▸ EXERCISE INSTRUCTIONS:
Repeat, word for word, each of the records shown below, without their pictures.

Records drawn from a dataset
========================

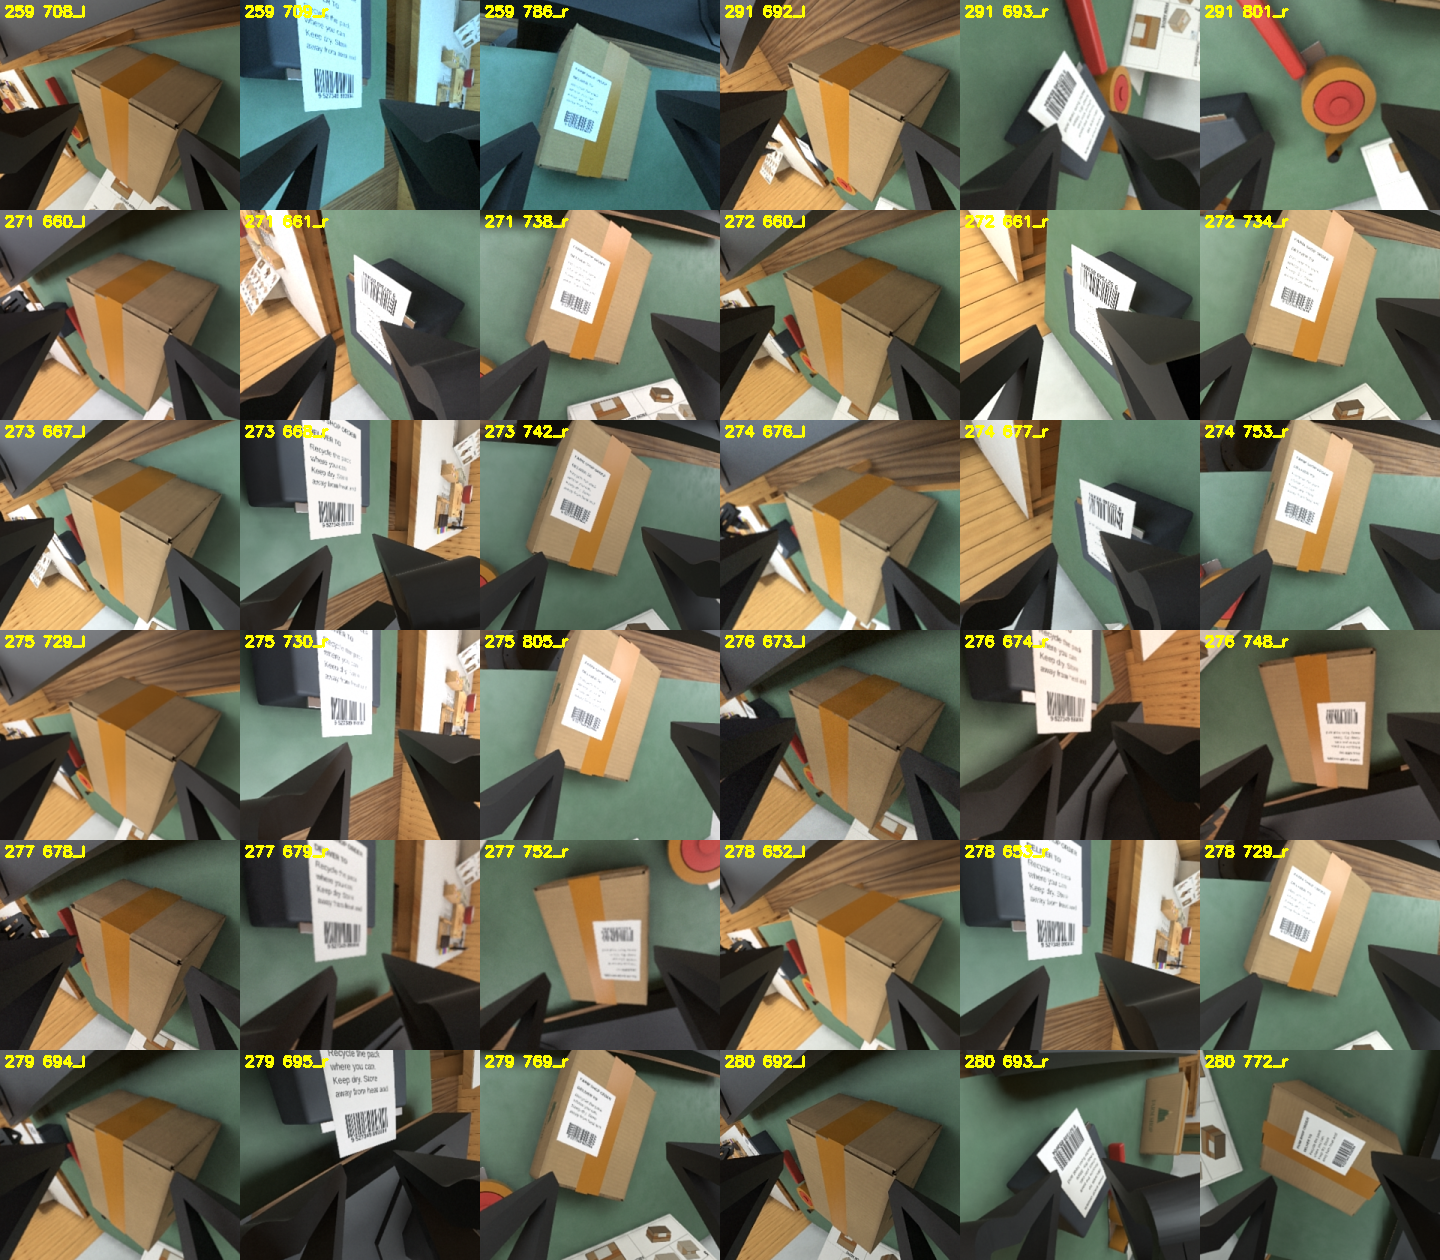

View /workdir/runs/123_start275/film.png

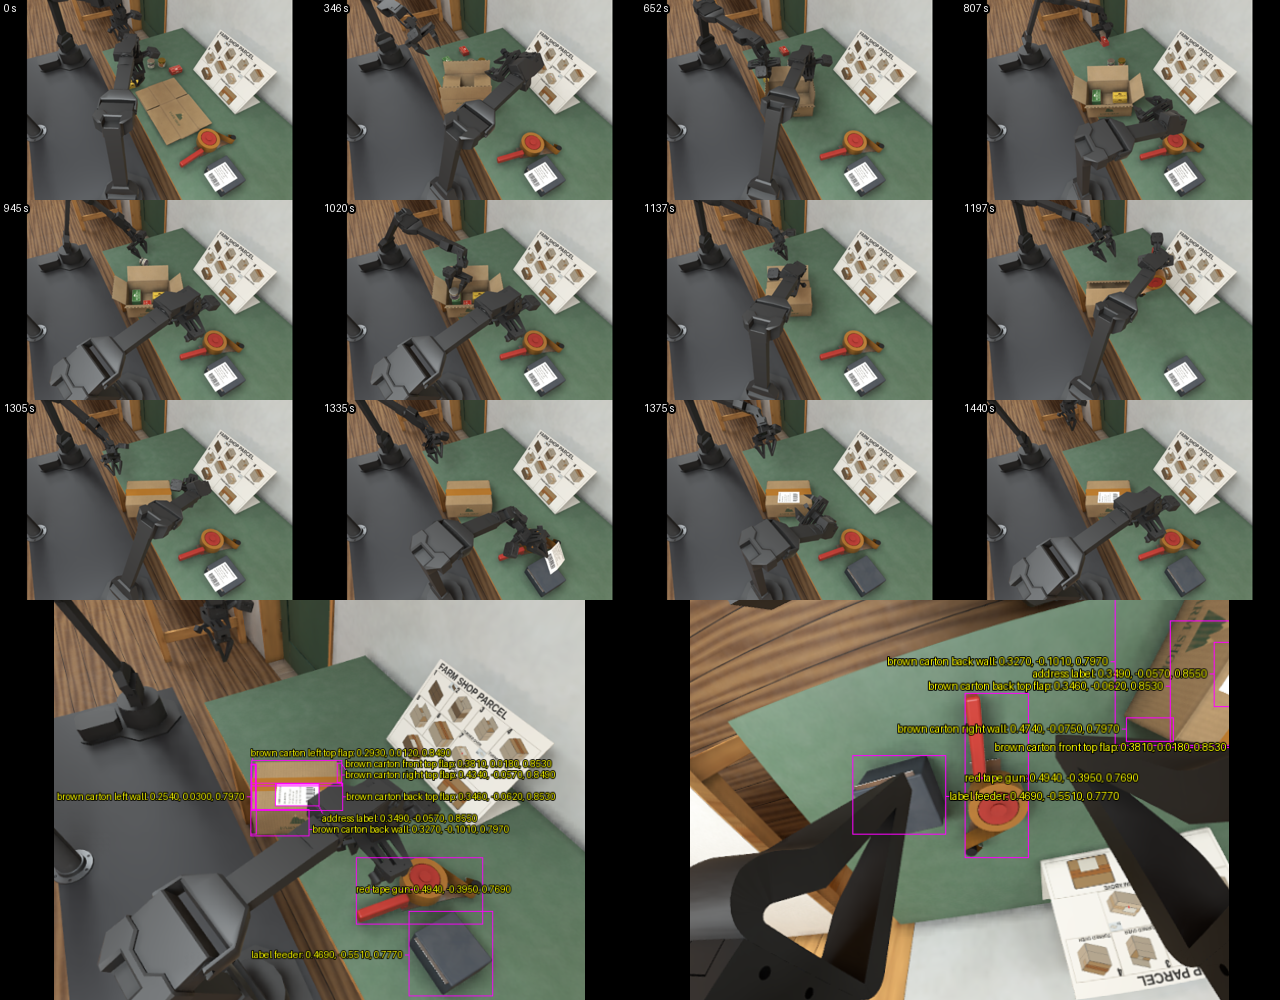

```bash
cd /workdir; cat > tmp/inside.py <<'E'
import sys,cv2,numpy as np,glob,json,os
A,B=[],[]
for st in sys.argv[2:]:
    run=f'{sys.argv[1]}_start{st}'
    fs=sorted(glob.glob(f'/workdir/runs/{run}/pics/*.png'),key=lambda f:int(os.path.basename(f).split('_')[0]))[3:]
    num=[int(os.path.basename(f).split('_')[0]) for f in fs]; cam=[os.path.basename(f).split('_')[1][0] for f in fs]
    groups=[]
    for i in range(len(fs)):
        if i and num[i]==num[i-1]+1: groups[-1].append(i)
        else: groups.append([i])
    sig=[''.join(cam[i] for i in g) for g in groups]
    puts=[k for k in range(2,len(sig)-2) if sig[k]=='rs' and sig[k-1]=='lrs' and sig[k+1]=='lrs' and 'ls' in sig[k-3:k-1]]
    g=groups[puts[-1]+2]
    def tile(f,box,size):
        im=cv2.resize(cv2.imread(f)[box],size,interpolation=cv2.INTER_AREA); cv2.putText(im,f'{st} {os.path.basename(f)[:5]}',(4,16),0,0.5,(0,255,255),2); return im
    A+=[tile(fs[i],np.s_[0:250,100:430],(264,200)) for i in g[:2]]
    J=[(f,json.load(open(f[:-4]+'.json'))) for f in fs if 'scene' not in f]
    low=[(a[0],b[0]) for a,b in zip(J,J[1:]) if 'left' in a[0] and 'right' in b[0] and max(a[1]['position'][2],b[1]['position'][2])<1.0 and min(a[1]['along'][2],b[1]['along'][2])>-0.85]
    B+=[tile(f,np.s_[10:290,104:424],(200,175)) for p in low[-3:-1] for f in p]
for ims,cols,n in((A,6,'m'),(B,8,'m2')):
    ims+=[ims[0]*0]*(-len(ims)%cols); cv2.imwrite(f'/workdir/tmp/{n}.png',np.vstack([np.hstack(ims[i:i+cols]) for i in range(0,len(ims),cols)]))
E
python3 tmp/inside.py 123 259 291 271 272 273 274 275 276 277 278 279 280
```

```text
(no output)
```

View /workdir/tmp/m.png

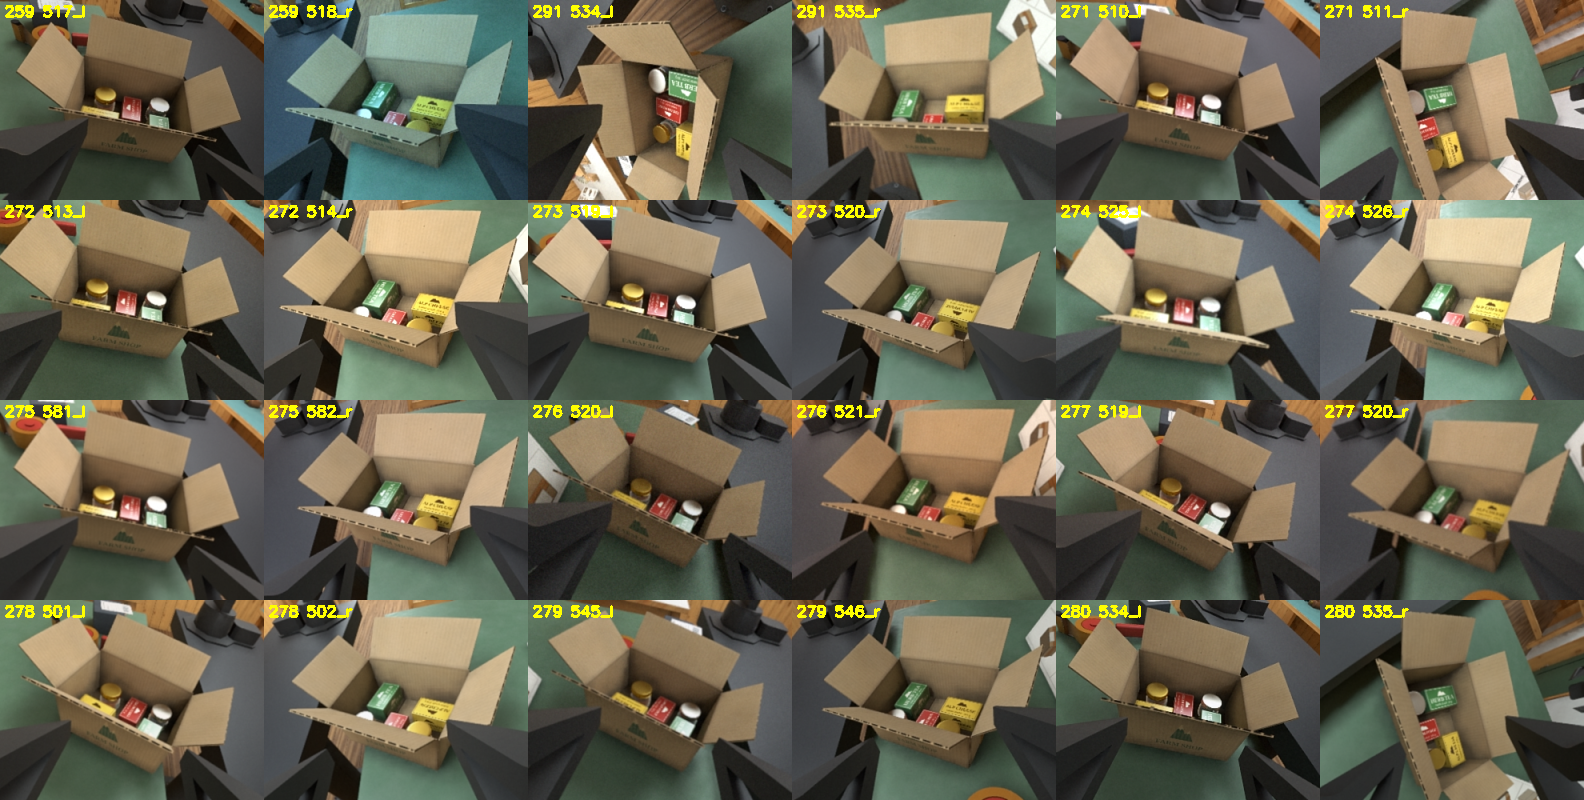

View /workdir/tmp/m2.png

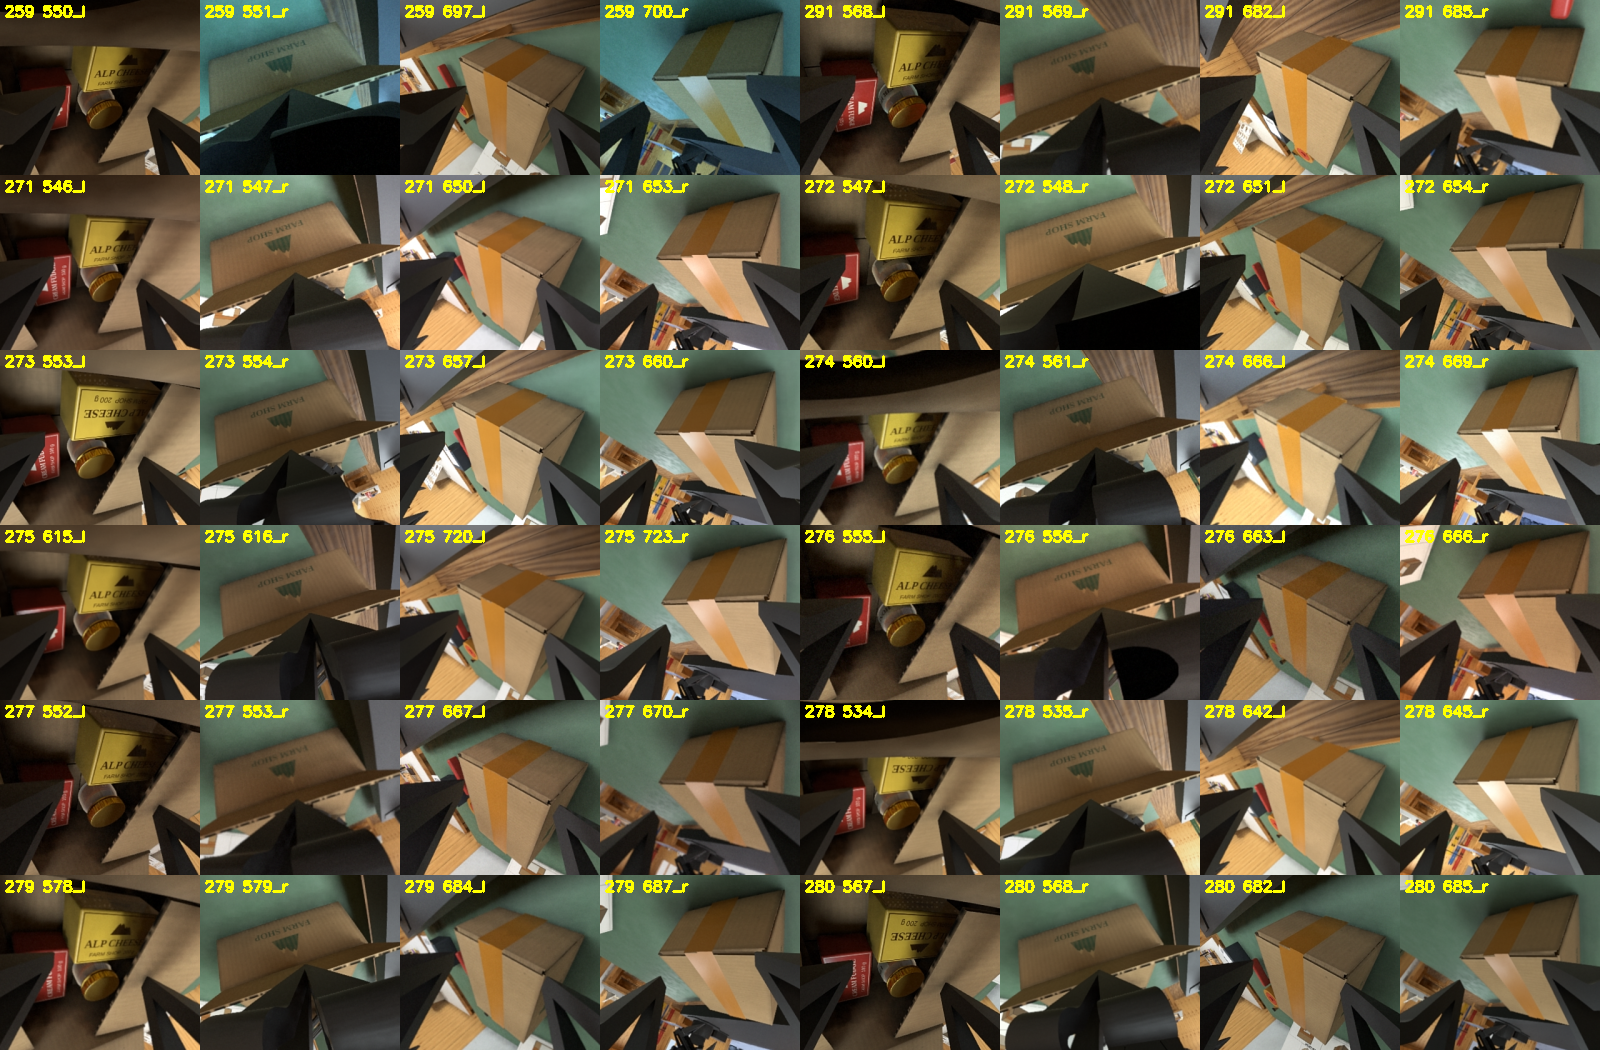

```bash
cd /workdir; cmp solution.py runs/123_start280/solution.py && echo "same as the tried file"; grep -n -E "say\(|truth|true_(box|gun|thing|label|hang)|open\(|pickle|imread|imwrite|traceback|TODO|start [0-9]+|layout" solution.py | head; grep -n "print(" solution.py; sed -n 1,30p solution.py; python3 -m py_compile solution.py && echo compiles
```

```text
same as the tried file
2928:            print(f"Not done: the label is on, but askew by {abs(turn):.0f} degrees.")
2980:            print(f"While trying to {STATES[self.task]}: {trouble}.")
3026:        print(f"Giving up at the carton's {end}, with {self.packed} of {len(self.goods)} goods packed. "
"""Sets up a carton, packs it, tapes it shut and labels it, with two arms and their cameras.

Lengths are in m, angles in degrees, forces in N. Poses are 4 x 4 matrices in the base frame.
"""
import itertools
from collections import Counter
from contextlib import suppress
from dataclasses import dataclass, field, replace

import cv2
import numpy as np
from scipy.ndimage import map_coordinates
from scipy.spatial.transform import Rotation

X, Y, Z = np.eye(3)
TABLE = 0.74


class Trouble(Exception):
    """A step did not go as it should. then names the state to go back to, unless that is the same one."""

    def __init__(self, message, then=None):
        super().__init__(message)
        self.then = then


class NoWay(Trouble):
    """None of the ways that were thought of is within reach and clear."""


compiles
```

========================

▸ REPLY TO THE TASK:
View /workdir/runs/123_start275/film.png


```bash
cd /workdir; cat > tmp/inside.py <<'E'
import sys,cv2,numpy as np,glob,json,os
A,B=[],[]
for st in sys.argv[2:]:
    run=f'{sys.argv[1]}_start{st}'
    fs=sorted(glob.glob(f'/workdir/runs/{run}/pics/*.png'),key=lambda f:int(os.path.basename(f).split('_')[0]))[3:]
    num=[int(os.path.basename(f).split('_')[0]) for f in fs]; cam=[os.path.basename(f).split('_')[1][0] for f in fs]
    groups=[]
    for i in range(len(fs)):
        if i and num[i]==num[i-1]+1: groups[-1].append(i)
        else: groups.append([i])
    sig=[''.join(cam[i] for i in g) for g in groups]
    puts=[k for k in range(2,len(sig)-2) if sig[k]=='rs' and sig[k-1]=='lrs' and sig[k+1]=='lrs' and 'ls' in sig[k-3:k-1]]
    g=groups[puts[-1]+2]
    def tile(f,box,size):
        im=cv2.resize(cv2.imread(f)[box],size,interpolation=cv2.INTER_AREA); cv2.putText(im,f'{st} {os.path.basename(f)[:5]}',(4,16),0,0.5,(0,255,255),2); return im
    A+=[tile(fs[i],np.s_[0:250,100:430],(264,200)) for i in g[:2]]
    J=[(f,json.load(open(f[:-4]+'.json'))) for f in fs if 'scene' not in f]
    low=[(a[0],b[0]) for a,b in zip(J,J[1:]) if 'left' in a[0] and 'right' in b[0] and max(a[1]['position'][2],b[1]['position'][2])<1.0 and min(a[1]['along'][2],b[1]['along'][2])>-0.85]
    B+=[tile(f,np.s_[10:290,104:424],(200,175)) for p in low[-3:-1] for f in p]
for ims,cols,n in((A,6,'m'),(B,8,'m2')):
    ims+=[ims[0]*0]*(-len(ims)%cols); cv2.imwrite(f'/workdir/tmp/{n}.png',np.vstack([np.hstack(ims[i:i+cols]) for i in range(0,len(ims),cols)]))
E
python3 tmp/inside.py 123 259 291 271 272 273 274 275 276 277 278 279 280
```

```text
(no output)
```

View /workdir/tmp/m.png


View /workdir/tmp/m2.png


```bash
cd /workdir; cmp solution.py runs/123_start280/solution.py && echo "same as the tried file"; grep -n -E "say\(|truth|true_(box|gun|thing|label|hang)|open\(|pickle|imread|imwrite|traceback|TODO|start [0-9]+|layout" solution.py | head; grep -n "print(" solution.py; sed -n 1,30p solution.py; python3 -m py_compile solution.py && echo compiles
```

```text
same as the tried file
2928:            print(f"Not done: the label is on, but askew by {abs(turn):.0f} degrees.")
2980:            print(f"While trying to {STATES[self.task]}: {trouble}.")
3026:        print(f"Giving up at the carton's {end}, with {self.packed} of {len(self.goods)} goods packed. "
"""Sets up a carton, packs it, tapes it shut and labels it, with two arms and their cameras.

Lengths are in m, angles in degrees, forces in N. Poses are 4 x 4 matrices in the base frame.
"""
import itertools
from collections import Counter
from contextlib import suppress
from dataclasses import dataclass, field, replace

import cv2
import numpy as np
from scipy.ndimage import map_coordinates
from scipy.spatial.transform import Rotation

X, Y, Z = np.eye(3)
TABLE = 0.74


class Trouble(Exception):
    """A step did not go as it should. then names the state to go back to, unless that is the same one."""

    def __init__(self, message, then=None):
        super().__init__(message)
        self.then = then


class NoWay(Trouble):
    """None of the ways that were thought of is within reach and clear."""


compiles
```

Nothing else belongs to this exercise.